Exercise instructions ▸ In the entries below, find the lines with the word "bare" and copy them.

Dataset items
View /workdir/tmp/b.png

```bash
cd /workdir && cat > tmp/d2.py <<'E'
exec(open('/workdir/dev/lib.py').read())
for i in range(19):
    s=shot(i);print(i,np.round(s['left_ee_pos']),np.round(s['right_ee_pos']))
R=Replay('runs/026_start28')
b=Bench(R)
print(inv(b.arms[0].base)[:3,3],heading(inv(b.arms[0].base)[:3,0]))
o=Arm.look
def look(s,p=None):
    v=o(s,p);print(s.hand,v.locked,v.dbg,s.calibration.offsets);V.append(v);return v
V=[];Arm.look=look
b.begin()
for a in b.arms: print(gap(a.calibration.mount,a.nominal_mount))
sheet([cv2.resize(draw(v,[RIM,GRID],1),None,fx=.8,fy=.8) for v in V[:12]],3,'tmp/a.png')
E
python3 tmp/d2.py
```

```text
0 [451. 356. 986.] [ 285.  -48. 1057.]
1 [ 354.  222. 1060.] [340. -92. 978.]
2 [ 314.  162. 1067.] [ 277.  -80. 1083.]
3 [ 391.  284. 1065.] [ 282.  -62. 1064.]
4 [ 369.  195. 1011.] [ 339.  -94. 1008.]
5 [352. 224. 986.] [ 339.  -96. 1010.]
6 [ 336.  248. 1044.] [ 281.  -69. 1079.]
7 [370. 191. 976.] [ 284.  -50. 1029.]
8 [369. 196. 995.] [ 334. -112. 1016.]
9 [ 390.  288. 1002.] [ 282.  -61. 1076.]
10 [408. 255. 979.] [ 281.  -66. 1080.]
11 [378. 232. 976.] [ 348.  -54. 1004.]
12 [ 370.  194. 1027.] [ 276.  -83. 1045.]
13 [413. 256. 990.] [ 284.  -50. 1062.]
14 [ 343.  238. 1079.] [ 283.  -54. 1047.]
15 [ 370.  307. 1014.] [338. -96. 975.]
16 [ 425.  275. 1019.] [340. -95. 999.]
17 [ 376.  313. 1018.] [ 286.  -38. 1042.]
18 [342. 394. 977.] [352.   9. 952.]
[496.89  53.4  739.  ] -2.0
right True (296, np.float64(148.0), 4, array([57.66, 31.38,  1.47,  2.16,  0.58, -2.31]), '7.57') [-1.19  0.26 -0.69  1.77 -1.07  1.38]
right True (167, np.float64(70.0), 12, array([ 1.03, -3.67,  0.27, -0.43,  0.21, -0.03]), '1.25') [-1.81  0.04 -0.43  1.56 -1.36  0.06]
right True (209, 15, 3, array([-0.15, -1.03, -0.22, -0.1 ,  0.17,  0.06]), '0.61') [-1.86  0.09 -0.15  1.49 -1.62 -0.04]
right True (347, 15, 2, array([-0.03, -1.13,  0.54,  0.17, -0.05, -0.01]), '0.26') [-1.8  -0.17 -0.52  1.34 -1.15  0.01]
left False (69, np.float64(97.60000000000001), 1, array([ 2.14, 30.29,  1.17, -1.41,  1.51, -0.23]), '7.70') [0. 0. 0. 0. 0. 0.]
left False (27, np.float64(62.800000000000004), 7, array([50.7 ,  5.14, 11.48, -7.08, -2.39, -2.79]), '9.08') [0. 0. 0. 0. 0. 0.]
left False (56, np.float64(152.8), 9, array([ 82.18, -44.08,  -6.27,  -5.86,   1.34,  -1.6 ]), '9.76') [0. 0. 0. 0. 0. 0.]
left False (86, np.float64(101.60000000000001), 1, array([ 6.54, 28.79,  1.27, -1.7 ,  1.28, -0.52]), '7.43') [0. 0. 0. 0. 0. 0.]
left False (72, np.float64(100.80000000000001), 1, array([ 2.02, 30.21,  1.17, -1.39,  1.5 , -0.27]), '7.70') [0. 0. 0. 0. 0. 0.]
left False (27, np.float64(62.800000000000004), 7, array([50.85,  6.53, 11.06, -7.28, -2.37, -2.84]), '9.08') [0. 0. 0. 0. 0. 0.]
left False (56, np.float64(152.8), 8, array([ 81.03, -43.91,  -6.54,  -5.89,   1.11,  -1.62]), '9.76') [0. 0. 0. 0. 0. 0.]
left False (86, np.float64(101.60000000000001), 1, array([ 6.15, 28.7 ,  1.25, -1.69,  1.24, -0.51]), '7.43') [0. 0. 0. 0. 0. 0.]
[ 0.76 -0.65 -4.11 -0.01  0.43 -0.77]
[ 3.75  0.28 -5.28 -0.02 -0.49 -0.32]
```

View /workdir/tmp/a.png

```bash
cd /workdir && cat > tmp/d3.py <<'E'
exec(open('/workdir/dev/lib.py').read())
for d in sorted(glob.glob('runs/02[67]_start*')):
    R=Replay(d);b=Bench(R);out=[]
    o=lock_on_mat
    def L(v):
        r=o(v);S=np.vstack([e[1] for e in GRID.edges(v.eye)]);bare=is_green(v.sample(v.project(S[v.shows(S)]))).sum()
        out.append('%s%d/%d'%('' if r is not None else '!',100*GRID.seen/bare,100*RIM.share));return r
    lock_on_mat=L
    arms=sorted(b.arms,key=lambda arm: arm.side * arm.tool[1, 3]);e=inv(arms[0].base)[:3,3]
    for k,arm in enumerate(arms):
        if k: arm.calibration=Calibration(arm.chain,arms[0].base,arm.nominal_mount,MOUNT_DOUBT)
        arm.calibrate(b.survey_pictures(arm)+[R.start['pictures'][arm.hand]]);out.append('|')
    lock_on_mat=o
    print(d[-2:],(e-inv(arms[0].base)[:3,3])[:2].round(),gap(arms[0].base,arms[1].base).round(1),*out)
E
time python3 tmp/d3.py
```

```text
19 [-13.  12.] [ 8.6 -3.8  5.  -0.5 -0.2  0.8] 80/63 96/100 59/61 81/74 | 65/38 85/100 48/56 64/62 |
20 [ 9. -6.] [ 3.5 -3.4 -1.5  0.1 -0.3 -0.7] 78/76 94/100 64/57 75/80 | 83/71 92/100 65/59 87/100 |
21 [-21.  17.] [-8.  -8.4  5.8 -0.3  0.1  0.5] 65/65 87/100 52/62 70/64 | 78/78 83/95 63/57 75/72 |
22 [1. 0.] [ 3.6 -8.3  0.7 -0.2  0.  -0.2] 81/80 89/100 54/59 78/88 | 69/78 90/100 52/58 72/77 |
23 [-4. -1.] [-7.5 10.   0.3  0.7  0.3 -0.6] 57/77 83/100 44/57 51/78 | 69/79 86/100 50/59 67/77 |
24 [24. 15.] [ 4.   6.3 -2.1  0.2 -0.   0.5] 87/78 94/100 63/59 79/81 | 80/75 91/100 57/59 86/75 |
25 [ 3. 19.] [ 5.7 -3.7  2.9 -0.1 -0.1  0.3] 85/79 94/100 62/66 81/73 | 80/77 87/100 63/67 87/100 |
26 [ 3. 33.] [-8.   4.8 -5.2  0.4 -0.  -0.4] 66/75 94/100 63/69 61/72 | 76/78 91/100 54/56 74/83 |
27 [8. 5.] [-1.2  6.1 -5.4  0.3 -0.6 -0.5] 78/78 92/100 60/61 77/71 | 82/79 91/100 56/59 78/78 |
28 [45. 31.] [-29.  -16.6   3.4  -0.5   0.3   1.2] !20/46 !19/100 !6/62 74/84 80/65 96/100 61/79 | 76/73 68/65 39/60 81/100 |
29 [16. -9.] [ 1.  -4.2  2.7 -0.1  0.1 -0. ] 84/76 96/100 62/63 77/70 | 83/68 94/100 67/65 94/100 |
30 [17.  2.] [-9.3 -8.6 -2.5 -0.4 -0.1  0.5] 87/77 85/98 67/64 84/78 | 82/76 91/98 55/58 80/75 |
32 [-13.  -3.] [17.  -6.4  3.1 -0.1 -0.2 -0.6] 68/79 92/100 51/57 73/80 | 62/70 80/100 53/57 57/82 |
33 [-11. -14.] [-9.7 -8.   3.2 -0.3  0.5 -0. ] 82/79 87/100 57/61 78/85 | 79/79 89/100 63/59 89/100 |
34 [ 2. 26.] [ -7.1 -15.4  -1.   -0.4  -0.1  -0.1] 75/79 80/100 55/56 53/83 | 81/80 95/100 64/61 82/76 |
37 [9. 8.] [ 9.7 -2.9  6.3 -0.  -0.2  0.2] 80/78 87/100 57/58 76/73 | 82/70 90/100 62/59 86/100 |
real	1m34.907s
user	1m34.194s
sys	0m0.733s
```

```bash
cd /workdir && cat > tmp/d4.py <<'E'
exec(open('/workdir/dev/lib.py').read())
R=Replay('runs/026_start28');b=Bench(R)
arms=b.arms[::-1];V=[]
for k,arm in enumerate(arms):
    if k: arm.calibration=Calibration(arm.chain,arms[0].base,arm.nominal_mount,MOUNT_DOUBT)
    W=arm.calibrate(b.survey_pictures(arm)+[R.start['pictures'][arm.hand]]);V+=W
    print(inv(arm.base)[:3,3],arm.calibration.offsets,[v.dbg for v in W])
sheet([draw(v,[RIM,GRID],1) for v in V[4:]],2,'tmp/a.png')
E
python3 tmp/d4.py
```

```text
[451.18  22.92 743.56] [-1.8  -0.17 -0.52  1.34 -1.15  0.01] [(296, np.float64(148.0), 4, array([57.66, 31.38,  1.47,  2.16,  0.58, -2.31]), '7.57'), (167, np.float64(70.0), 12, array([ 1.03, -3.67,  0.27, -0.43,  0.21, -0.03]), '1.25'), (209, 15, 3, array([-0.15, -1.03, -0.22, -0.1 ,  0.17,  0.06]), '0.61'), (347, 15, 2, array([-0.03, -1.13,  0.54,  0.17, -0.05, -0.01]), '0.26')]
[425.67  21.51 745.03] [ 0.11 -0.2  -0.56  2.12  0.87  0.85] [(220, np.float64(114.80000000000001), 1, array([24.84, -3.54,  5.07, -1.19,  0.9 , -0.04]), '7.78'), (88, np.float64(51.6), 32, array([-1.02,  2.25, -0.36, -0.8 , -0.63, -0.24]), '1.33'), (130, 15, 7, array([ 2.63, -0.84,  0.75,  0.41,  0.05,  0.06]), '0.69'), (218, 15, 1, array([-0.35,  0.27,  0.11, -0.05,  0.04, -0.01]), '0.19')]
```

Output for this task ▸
        r=o(v);S=np.vstack([e[1] for e in GRID.edges(v.eye)]);bare=is_green(v.sample(v.project(S[v.shows(S)]))).sum()
        out.append('%s%d/%d'%('' if r is not None else '!',100*GRID.seen/bare,100*RIM.share));return r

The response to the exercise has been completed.